Young retired as executive vice president of Lockheed Martin
Corp. in 1995. During his career, Young has managed numerous
complex, technically challenging programs, including serving as
mission director of the 1976 NASA Viking landings on Mars. Young
was director of NASA’s Goddard Space Flight Center in Greenbelt,
MD, from 1980 to 1982, and then joined Martin Marietta Corp. in
1982 as vice president of aerospace research and engineering. He
was named president and chief operating officer of Martin Marietta
in 1990.

The team will evaluate several recent successful and
unsuccessful NASA missions to deep space, including Mars
Pathfinder, Mars Global Surveyor, Mars Climate Orbiter, Mars Polar
Lander, Deep Space 1 and Deep Space 2. It will analyze the
budgets, content, schedule, management structure and scientific
organization of these missions. It will then assess how these
roles and responsibilities are related to mission safety,
reliability and success.

The assessment team will also review proposed revisions to
NASA’s existing Mars exploration program architecture as options
are developed by a group at NASA’s Jet Propulsion Laboratory (JPL)
in Pasadena, CA.

The team will report their findings to the NASA administrator
by mid-March 2000. Other members of the board will be established
shortly.

“I have asked Tom Young as the leader of this team to dig as
deep as he can, ask as many questions as possible, and to operate
in a completely independent environment,” Goldin said. “He will
have access to every document, every employee, and every NASA
resource. We will be open and non-defensive. We will listen and
learn.

“We have had a string of successes, but we’ve also had a few
failures and we must learn from both.

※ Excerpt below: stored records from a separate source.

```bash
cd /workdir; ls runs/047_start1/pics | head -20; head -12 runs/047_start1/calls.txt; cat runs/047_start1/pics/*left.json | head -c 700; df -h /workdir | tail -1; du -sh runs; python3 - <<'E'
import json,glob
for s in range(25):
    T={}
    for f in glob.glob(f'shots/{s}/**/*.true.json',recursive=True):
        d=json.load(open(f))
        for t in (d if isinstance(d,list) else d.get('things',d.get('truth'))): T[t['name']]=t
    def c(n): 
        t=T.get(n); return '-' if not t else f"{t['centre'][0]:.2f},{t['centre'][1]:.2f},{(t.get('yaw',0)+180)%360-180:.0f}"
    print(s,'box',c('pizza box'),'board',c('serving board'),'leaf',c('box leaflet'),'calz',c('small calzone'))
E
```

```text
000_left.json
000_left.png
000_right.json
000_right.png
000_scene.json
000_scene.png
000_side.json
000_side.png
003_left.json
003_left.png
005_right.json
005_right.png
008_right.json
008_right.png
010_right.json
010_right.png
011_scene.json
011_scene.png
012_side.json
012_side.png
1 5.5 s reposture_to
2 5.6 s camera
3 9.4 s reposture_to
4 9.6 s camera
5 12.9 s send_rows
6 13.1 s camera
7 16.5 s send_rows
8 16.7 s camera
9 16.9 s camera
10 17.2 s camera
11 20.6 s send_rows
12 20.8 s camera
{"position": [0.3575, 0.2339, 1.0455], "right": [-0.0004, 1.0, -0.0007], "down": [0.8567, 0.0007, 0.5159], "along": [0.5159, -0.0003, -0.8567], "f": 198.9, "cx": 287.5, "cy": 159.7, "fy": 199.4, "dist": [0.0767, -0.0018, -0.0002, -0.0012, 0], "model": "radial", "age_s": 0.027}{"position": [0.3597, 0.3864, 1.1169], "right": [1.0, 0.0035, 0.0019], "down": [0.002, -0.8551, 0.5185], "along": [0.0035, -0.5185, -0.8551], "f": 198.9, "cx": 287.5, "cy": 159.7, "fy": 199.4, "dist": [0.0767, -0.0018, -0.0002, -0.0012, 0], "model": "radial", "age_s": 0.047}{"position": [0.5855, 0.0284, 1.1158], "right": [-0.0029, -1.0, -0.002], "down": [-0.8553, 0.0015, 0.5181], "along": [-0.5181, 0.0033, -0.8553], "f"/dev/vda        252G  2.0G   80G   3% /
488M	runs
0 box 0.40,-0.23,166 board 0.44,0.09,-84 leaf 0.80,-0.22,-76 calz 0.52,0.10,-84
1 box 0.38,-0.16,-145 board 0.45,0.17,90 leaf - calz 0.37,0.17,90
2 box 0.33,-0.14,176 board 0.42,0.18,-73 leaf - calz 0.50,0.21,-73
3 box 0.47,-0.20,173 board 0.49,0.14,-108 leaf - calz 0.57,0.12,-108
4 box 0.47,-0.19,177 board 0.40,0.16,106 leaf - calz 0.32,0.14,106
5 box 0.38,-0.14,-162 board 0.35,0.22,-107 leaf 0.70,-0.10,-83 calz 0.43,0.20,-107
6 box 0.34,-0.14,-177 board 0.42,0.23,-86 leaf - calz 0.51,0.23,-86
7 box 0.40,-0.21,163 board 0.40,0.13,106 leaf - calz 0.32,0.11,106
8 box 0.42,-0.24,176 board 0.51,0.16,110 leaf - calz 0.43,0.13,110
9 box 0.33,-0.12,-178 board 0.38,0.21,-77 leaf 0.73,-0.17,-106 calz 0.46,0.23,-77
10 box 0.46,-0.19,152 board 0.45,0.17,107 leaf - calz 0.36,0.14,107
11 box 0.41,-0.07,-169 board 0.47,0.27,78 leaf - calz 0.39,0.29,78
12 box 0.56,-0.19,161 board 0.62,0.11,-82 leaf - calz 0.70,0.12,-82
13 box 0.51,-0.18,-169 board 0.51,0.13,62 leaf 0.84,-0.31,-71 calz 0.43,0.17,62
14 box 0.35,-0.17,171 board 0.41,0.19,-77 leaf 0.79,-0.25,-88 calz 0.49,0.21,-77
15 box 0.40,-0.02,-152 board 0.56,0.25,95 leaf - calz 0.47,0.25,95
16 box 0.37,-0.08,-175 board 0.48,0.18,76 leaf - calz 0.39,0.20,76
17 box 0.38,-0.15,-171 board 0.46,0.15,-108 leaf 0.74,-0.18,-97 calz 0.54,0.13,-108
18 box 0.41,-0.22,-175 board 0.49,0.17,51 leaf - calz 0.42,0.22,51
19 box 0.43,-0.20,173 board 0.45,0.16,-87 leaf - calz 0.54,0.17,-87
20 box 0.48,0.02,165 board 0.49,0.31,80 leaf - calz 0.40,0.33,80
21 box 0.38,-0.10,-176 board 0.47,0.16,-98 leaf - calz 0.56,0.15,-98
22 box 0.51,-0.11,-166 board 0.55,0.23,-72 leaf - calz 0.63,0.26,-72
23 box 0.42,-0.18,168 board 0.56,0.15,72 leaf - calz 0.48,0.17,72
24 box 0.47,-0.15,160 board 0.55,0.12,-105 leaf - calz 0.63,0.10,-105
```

This independent review team
will provide us with some fundamental guidance about how to
continue our bold program for exploring the solar system, and how
to make it even better.”

The investigation into the likely cause of the apparent
failure of the Mars Polar Lander mission will be conducted by an
internal peer review at JPL and submitted to the Mars assessment
team for their review.

Mars Polar Lander and Mars Climate Orbiter are part of a
series of missions in a long-term program of Mars exploration
managed by the Jet Propulsion Laboratory for NASA’s Office of
Space Science, Washington, DC. JPL’s industrial partner is
Lockheed Martin Astronautics, Denver, CO. JPL is a division of
the California Institute of Technology, Pasadena, CA.